The problem arises due to the perfect correlation between the two series in your data. From the traceback, you can see, that internally a wald test is used to compute the maximum likelihood estimates for the parameters of the lag-time series. To do this an estimate of the parameters covariance matrix (which is then near-zero) and its inverse is needed (as you can also see in the line invcov = np.linalg.inv(cov_p) in the traceback). This near-zero matrix is now singular for some maximum lag number (>=5) and thus the test crashes.
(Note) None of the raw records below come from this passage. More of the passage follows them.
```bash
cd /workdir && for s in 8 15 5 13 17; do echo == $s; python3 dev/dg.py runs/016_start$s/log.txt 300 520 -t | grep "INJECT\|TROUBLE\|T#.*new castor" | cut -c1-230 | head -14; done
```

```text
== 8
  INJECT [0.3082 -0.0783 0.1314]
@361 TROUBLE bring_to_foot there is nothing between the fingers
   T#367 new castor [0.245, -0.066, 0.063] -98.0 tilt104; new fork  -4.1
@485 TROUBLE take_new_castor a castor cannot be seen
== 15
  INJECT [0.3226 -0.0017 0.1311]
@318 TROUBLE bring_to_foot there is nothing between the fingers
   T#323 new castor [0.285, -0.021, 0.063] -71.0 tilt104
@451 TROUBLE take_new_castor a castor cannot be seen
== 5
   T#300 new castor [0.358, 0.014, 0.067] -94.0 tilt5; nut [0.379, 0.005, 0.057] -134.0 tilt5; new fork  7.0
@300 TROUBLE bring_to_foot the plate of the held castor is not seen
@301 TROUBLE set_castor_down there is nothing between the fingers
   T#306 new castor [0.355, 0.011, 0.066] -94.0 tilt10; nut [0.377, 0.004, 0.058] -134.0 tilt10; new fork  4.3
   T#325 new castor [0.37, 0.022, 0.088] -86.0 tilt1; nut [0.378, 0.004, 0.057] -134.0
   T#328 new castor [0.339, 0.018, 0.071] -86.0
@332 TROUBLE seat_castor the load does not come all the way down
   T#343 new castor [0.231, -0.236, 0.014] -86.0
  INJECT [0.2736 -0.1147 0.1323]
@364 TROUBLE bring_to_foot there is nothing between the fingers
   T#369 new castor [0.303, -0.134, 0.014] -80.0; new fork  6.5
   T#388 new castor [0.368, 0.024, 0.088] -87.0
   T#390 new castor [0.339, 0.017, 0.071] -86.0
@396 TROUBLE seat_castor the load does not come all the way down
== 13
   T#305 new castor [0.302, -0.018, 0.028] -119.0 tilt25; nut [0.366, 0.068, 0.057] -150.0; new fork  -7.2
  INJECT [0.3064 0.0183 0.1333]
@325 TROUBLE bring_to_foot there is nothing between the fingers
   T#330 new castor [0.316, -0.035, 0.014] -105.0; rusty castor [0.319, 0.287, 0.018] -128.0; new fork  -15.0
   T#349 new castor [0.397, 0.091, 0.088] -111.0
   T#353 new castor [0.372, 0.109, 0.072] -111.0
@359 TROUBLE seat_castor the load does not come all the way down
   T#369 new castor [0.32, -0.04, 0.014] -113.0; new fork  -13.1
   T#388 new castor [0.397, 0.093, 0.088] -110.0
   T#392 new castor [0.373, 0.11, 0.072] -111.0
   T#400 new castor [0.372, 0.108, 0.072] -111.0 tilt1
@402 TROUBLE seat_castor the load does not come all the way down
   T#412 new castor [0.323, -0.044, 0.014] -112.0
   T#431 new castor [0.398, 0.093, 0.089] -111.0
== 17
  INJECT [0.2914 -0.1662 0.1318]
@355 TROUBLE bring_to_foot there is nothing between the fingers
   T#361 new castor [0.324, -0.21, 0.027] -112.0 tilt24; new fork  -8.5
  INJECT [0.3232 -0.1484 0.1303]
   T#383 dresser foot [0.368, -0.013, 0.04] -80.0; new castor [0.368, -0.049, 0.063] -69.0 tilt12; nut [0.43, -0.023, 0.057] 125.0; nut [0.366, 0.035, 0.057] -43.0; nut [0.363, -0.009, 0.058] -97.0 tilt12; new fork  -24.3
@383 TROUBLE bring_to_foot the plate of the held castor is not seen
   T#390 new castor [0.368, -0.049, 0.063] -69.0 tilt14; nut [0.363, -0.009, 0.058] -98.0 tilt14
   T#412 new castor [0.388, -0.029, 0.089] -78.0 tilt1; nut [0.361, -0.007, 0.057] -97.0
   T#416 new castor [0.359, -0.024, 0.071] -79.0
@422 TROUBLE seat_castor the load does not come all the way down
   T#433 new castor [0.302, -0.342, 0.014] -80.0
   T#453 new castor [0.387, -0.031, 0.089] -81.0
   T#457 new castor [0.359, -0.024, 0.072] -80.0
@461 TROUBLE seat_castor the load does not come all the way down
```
If you add just a little noise to your data, the error disappears:

import numpy as np
import pandas as pd
import matplotlib.pyplot as plt
from statsmodels.tsa.stattools import grangercausalitytests

n = 1000
ls = np.linspace(0, 2*np.pi, n)
df1Clean = pd.DataFrame(np.sin(ls))
df2Clean = pd.DataFrame(2*np.sin(ls+1))
dfClean = pd.concat([df1Clean, df2Clean], axis=1)
dfDirty = dfClean+0.00001*np.random.rand(n, 2)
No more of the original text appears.